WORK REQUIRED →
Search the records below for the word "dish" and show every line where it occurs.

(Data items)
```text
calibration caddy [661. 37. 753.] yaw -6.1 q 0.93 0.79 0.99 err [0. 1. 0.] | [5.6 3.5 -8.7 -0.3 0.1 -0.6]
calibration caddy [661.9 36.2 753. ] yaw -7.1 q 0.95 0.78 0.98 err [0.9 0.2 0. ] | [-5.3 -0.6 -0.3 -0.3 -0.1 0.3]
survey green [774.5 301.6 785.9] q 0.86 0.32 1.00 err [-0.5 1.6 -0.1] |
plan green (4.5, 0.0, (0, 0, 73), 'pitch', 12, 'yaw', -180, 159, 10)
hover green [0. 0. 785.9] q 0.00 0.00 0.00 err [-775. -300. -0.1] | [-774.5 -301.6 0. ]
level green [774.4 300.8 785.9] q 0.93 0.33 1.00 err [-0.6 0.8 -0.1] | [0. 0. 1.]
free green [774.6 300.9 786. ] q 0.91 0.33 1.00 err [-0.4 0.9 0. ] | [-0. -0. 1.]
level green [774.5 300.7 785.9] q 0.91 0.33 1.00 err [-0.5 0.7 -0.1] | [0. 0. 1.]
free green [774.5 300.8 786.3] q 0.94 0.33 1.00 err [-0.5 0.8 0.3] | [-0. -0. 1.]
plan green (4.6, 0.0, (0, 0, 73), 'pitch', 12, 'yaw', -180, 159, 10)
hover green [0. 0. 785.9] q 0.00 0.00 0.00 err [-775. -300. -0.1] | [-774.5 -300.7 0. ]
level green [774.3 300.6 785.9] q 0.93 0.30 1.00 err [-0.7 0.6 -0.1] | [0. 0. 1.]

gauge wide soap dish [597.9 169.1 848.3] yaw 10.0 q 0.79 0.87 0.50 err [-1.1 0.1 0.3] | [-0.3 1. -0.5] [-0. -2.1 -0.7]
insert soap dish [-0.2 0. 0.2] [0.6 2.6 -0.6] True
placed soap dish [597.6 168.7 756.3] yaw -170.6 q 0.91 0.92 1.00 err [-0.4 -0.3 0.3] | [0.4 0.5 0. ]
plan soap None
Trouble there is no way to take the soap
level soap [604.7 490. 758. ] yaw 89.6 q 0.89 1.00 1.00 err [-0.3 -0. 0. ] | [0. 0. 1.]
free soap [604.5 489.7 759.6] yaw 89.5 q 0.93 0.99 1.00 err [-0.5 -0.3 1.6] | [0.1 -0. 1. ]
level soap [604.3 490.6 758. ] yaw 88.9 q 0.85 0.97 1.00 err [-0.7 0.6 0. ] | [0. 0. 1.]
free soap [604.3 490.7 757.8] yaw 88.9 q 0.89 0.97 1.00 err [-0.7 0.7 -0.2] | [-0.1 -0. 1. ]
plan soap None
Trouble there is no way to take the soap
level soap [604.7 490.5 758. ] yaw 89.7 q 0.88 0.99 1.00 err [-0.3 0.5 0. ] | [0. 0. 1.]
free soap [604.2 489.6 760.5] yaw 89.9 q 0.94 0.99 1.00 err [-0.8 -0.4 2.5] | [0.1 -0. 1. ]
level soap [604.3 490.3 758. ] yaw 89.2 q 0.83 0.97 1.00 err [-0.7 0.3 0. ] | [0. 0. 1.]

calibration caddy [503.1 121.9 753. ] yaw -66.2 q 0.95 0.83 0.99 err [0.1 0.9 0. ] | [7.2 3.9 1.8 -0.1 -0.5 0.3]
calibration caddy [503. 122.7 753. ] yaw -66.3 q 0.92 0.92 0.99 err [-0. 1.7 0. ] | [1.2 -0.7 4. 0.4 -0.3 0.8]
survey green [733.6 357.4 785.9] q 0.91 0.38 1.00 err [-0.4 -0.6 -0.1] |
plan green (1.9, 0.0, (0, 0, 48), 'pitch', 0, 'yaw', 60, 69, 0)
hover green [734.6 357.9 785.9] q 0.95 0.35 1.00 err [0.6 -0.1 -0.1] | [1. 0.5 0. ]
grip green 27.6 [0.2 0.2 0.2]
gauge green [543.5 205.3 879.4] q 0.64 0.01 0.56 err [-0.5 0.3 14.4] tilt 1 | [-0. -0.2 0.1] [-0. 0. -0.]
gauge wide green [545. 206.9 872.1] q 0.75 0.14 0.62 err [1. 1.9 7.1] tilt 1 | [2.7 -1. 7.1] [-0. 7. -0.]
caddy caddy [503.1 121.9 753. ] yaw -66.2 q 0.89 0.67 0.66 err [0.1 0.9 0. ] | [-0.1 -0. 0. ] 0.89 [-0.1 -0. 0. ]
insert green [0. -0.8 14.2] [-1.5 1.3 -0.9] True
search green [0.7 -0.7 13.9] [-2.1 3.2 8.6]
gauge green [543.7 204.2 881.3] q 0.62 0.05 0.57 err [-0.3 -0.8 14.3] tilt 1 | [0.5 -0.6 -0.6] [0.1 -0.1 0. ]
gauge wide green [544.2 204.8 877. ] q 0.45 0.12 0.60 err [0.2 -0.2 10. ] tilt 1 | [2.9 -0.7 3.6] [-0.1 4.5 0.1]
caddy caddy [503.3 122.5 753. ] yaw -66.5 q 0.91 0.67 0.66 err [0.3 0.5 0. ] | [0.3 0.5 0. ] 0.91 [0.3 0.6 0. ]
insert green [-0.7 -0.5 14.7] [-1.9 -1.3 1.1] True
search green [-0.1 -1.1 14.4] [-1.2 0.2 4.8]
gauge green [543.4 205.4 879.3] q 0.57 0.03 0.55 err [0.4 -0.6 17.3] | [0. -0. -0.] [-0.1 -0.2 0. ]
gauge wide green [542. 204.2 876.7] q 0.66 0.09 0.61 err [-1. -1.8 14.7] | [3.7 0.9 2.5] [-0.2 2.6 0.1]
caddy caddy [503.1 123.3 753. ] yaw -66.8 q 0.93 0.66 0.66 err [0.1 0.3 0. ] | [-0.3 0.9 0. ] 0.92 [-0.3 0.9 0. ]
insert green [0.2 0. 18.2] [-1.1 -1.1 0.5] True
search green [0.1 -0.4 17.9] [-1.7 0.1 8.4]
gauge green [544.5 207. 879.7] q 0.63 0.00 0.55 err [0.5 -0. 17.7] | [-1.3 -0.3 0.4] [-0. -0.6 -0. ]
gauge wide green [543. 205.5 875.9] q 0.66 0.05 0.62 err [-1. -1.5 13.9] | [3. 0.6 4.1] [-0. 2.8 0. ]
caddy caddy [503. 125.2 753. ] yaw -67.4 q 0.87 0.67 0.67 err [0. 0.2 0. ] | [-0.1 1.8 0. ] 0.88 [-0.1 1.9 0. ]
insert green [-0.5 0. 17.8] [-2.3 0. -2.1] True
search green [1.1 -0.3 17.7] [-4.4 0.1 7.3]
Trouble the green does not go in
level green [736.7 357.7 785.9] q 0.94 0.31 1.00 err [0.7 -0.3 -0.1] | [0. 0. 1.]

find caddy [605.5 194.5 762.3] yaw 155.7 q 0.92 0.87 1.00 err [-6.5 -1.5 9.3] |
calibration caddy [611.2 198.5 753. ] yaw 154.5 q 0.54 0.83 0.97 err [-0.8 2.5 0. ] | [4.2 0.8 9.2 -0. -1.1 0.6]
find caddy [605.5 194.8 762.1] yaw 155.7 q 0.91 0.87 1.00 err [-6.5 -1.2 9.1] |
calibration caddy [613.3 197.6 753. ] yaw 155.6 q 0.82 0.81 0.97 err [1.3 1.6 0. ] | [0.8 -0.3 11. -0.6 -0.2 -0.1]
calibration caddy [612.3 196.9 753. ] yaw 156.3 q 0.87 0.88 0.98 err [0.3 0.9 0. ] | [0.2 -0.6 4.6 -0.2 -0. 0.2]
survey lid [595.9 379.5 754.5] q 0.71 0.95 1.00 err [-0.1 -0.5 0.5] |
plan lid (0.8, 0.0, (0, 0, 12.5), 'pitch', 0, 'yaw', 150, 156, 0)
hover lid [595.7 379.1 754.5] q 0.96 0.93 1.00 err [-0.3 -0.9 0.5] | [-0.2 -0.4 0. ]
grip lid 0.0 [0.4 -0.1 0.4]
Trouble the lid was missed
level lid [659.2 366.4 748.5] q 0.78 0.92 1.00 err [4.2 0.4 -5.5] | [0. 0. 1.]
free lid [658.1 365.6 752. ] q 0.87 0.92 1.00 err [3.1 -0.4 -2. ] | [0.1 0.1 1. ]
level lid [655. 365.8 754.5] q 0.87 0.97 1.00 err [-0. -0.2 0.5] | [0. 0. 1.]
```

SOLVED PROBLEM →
gauge wide soap dish [597.9 169.1 848.3] yaw 10.0 q 0.79 0.87 0.50 err [-1.1 0.1 0.3] | [-0.3 1. -0.5] [-0. -2.1 -0.7]
insert soap dish [-0.2 0. 0.2] [0.6 2.6 -0.6] True
placed soap dish [597.6 168.7 756.3] yaw -170.6 q 0.91 0.92 1.00 err [-0.4 -0.3 0.3] | [0.4 0.5 0. ]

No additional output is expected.